Ce n'est pas le moment, mon cher comte, de vous donner des détails sur un pays où la paix et la liberté, entretiennent l'abondance, où les campagnes, cultivées par de riches fermiers ne sont pas, comme les nôtres, le théâtre des guerres sanglantes et des désastres affreux qui en sont la suite. Sûrs de pouvoir les nourrir, ils ne craignent point de donner le jour à de nombreux [197] citoyens. Les villages, ou petites villes principales des provinces sont extrêmement peuplées, et tout le monde a l'air à son aise et heureux. La noblesse angloise passe une partie de l'année dans ses terres, et contribue à l'aisance de ses vassaux. Ces belles demeures sont entretenues avec un soin, une élégance bien au-dessus de la triste magnificence de nos antiques châteaux. Si l'on veut avoir une idée de la belle nature et des agrémens que peut offir le séjour de la campagne, c'est en Angleterre qu'il faut aller. -- Vous augmentez mon désir de connoître ce pays, dit le comte; je veux y mener ma chère Caroline: en attendant j'aurai bien des choses à vous demander. -- Je ne serai peut- être pas en état d'y répondre, reprit Lindorf; nous avons voyagé trop rapidement, et nous avions l'esprit et le coeur trop occupés pour remarquer tout ce qui méritoit de l'être. Je ne puis vous parler que de ce qui doit nécessairement frapper tout étranger [198] qui voit l'Angleterre pour la première fois.

L'impatience d'avoir des nouvelles de Dresde nous fit abréger notre tournée, et reprendre le chemin de Londres, où nous espérions en trouver. J'étois certainement plus agité que Manteul; il se livroit aux plus douces espérances, et ne doutoit presque plus de son bonheur. Je n'en doutois pas plus que lui; mais, loin de le partager, je l'enviois. Plus il étoit content, plus mon dépit secret et ma tristesse redoubloient.

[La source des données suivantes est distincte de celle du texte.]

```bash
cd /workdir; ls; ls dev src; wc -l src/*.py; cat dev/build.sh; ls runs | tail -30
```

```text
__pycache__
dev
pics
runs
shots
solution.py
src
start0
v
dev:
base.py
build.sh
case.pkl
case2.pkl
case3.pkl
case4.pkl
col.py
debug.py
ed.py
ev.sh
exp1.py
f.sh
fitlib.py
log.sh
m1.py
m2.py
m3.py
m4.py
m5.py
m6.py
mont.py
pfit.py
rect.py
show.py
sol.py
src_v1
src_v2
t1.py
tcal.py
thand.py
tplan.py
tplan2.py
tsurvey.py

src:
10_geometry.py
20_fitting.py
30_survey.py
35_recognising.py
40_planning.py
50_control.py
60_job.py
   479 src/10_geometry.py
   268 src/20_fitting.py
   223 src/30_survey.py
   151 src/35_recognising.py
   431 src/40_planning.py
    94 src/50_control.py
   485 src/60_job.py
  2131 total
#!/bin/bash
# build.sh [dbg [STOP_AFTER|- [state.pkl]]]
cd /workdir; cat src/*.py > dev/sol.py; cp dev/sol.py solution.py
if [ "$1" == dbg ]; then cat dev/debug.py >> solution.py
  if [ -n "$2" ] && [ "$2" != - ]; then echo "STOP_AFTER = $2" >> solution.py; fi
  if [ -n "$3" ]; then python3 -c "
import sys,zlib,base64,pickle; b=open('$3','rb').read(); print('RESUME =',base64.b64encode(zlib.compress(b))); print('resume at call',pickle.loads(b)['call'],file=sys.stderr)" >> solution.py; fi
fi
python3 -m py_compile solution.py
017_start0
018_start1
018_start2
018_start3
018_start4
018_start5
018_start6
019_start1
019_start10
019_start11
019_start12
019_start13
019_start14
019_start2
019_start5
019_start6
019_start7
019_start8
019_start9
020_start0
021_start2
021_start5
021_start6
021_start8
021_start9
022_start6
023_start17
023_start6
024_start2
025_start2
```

Je lui parlois cependant à tous momens de Matilde; je me faisois répéter jusqu'aux moindres circonstances de sa vie; j'étois aussi inépuisable en questions sur elle, que Manteul dans ses réponses: nous n'avions plus d'autre sujet de conversation, et à chaque instant ma jalousie, ma douleur, mes regrets, je dirai presque mon amour, prenoient de nouvelles forces. Manteul ne trouva point à Londres de lettre de [199] sa soeur; mais deux jours après notre arrivée, je venois de me lever, et j'allois passer chez lui, lorsque son laquais me remit de sa part un paquet cacheté, dans une enveloppe à mon adresse. Surpris de cet envoi, au moment où nous devions déjeûner ensemble, j'allois entrer chez lui avant même de l'ouvrir, mais on me dit qu'il venoit de sortir, et qu'il ne reviendroit que pour le dîner. Mon étonnement augmenta; j'ouvris le paquet, non sans quelque émotion: elle devint plus forte encore lorsque je vis qu'il renfermoit une lettre ouverte, qui paroissoit en contenir une autre adressée à Manteul, avec le timbre de Dresde. C'étoit sans doute la réponse de sa soeur et une lettre de Matilde; mais pourquoi ne pas me l'apporter lui-même? Malgré mon impatience de lire, je commençai par quelques lignes que Manteul avoit écrites dans l'enveloppe. La voici, dit Lindorf, en prenant des papiers [200] dans son porte-feuille; jugez quelle dut être ma surprise.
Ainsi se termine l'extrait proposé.